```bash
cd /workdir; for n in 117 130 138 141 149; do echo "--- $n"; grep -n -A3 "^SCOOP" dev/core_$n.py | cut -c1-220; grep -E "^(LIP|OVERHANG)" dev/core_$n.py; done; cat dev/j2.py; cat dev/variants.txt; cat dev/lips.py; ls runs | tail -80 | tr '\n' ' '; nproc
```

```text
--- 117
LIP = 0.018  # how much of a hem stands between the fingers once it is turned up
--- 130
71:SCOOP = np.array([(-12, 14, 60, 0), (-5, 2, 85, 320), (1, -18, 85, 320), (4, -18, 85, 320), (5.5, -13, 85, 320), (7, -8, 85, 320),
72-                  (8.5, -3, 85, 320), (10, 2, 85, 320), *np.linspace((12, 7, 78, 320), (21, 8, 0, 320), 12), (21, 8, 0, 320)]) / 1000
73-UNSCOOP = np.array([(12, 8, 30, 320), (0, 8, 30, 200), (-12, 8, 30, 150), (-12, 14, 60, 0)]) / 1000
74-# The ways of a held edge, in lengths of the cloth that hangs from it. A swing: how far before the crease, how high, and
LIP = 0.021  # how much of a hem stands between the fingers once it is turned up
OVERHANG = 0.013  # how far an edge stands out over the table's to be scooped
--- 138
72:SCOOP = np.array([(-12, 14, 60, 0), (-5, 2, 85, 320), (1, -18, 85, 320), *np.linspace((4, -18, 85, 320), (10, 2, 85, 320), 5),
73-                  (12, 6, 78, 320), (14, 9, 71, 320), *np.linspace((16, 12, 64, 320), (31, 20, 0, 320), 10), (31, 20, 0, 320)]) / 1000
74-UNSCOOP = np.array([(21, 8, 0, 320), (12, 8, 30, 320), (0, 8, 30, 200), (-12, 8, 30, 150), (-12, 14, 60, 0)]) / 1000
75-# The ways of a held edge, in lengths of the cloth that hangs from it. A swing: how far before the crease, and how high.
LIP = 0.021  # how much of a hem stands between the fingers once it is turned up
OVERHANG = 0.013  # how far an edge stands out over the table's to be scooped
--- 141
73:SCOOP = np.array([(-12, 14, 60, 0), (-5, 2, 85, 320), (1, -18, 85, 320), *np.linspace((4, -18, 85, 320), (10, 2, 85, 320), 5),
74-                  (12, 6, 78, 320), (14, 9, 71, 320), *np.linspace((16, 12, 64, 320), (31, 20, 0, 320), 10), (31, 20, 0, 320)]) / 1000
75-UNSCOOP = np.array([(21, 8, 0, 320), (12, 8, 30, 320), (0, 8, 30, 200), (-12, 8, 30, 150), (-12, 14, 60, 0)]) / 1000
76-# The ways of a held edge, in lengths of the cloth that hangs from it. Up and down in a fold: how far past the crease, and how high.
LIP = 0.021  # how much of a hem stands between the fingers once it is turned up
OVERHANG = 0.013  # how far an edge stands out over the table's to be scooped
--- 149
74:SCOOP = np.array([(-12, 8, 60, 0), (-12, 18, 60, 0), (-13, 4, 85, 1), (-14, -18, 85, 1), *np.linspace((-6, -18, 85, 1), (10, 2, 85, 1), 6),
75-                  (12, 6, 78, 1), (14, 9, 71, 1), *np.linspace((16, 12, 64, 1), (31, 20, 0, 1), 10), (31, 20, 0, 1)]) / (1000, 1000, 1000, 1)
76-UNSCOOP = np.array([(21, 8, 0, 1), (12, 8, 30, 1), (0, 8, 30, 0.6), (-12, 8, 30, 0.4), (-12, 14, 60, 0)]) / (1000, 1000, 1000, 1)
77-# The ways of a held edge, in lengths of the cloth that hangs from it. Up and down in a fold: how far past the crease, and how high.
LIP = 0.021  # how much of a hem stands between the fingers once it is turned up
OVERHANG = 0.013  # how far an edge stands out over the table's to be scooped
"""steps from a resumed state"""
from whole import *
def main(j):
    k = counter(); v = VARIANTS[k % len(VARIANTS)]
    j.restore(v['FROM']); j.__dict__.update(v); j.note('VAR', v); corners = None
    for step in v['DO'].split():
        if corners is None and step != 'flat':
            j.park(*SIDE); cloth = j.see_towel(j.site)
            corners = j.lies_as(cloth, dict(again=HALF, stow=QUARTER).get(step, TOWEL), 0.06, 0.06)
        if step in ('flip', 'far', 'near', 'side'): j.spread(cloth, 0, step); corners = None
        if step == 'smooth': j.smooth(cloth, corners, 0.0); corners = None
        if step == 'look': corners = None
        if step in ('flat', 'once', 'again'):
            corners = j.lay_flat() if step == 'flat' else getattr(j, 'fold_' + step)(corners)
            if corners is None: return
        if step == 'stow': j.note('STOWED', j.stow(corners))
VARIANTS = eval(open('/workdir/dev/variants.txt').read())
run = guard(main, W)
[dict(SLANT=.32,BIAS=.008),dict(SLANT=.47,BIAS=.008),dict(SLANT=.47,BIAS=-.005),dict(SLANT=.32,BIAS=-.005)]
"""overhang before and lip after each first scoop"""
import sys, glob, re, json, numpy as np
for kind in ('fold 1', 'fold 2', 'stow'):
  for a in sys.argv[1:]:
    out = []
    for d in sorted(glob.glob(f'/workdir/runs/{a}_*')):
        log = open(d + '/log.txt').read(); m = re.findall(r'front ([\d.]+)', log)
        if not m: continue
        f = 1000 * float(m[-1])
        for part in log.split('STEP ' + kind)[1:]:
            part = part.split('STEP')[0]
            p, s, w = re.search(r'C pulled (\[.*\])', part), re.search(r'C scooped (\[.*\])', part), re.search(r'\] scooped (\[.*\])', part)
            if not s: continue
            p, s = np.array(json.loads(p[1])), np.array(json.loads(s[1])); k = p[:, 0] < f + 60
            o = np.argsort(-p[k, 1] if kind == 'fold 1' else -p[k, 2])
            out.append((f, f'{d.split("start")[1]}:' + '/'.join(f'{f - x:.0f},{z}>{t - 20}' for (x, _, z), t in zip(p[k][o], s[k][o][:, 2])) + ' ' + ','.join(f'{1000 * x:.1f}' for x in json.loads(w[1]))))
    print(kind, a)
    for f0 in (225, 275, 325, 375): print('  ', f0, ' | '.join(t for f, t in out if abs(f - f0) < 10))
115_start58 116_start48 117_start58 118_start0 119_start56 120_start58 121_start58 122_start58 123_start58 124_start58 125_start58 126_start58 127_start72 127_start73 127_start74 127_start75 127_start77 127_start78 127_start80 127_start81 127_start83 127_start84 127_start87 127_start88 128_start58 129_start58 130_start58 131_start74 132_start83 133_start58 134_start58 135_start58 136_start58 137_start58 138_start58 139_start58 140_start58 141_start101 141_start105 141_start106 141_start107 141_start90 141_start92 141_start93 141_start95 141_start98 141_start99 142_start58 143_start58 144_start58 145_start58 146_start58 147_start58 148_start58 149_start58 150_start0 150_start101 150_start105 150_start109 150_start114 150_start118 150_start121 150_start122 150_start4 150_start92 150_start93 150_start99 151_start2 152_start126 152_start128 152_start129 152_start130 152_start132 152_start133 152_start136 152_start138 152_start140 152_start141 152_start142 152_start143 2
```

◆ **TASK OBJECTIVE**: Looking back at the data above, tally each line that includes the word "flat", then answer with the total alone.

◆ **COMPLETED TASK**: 3